For a while she tried to make excuses for Peter: Maybe Garrett had found out about him, had threatened him or had him beat up and scared him away. But then she thought, no, there was no way Garrett could have found out, they had been too careful. The proof was that if he had, he'd be using her infidelity against her in the divorce; he certainly fought her proposed settlement terms tooth and nail, and he followed through on his threat to fire her father, but he never brought Peter into it.

Still, she couldn't bear to believe Peter had left of his own accord. But when she finally mustered the courage to call Peter's mother, up near Shiprock, she said yes, he'd brought Bird to stay at her house and had left the rez. He'd said he was going to California, but she hadn't heard from him. Julieta begged her to have him contact her if he came back or called.
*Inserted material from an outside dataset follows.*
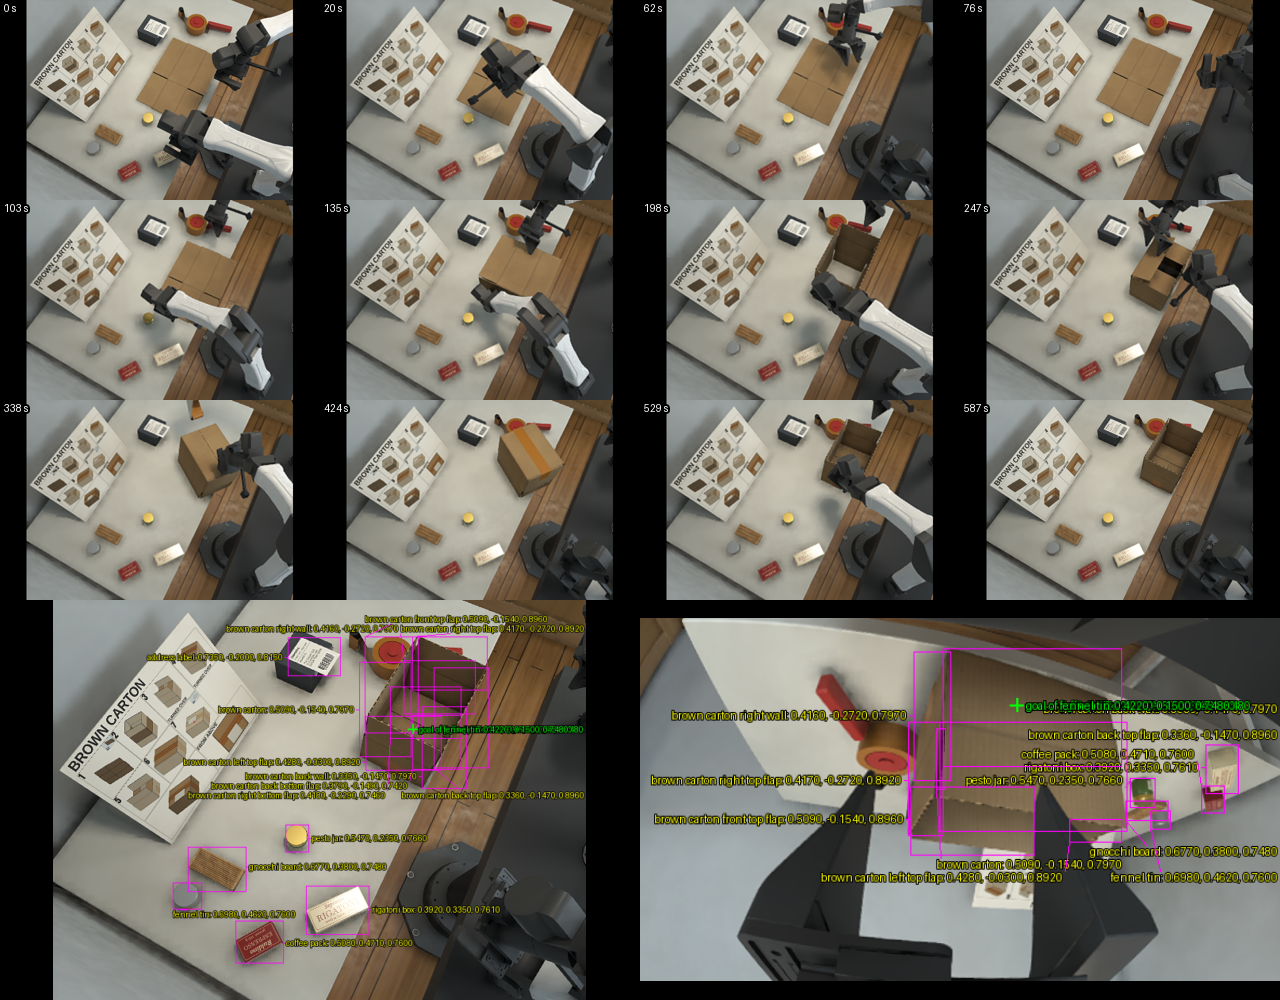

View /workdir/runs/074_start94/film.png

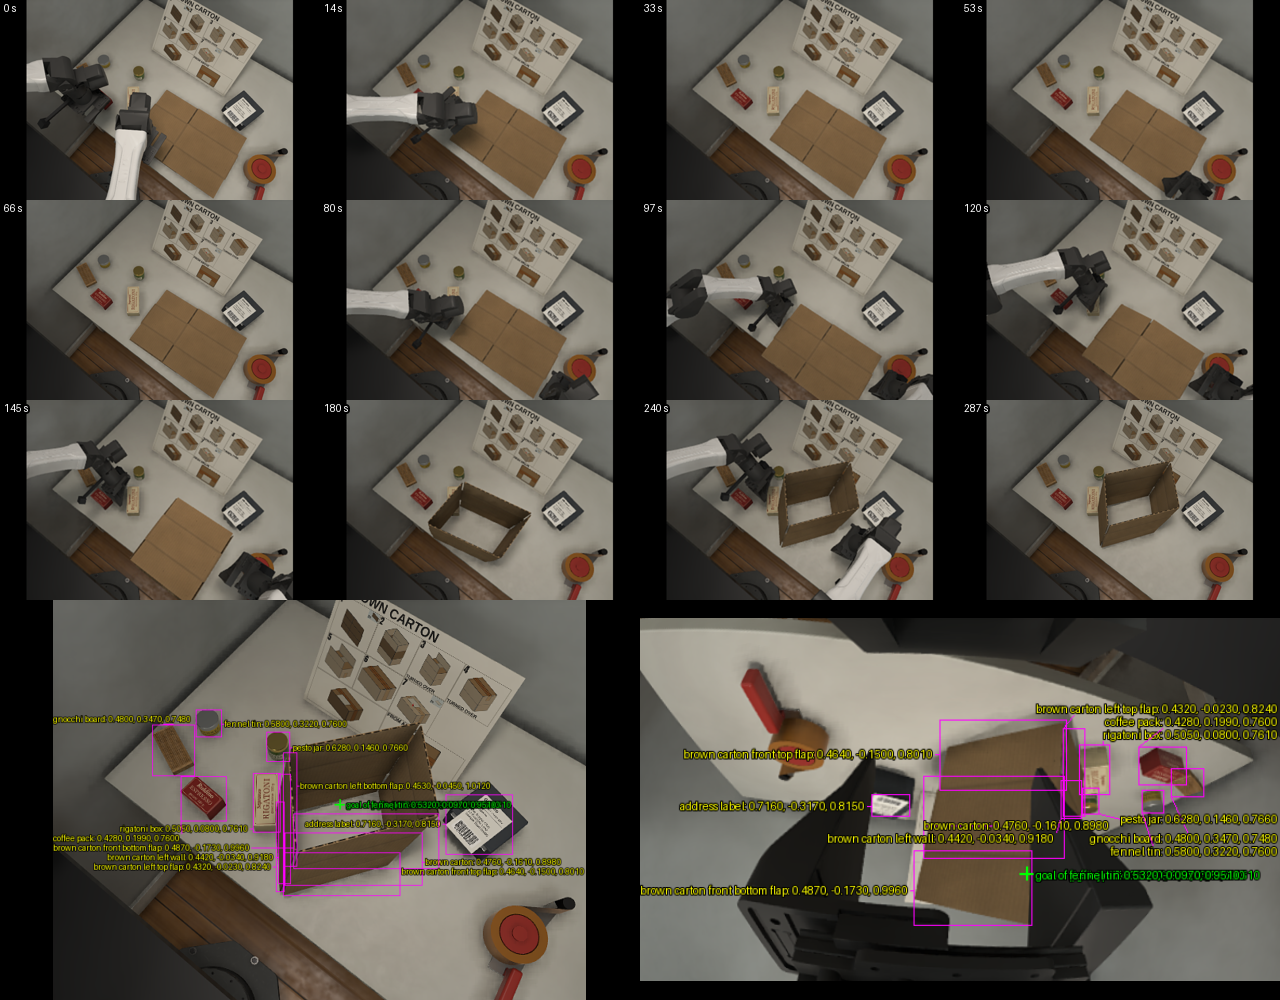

Heartbroken, she lived on in her little apartment. Every day brought a dozen changes of heart toward Peter: hope and fear, strength and devastation, anger and forgiveness. Her confusion wasn't just about men, or even love, it was about life. The sense of betrayal that all the good things you believed should be so untrue.

She started to show, a little. The divorce process dragged on. She received no visitors. She saw Joseph often, always at the hospital or at restaurants. The longer she stayed in her tiny apartment, the more anger she felt toward Peter. But she still wanted to have the baby. It was the child of those beautiful moments, when the world opened up and it seemed there was love in it after all. And maybe Peter would come back. Maybe he just needed more time.

"In retrospect, I wish I didn't do it the way I did. But you have to understand how angry I was. How terrified I was of what Garrett would do if he found out."

"That he'd hurt you? Physically, I mean?"

The muscles on Julieta jaws rippled. "Remember Donny's remark about the quality of my horses? It goes back to the day I told Garrett I was divorcing him. He didn't love me, but he liked sex with me and he owned me-plus he knew the divorce would cost him some money and property. And by God one thing Garrett did was, he fought for what he owned! The day I handed him the papers he argued and threatened me and his eyes literally turned this horrible bloody color. He… he did something very terrible."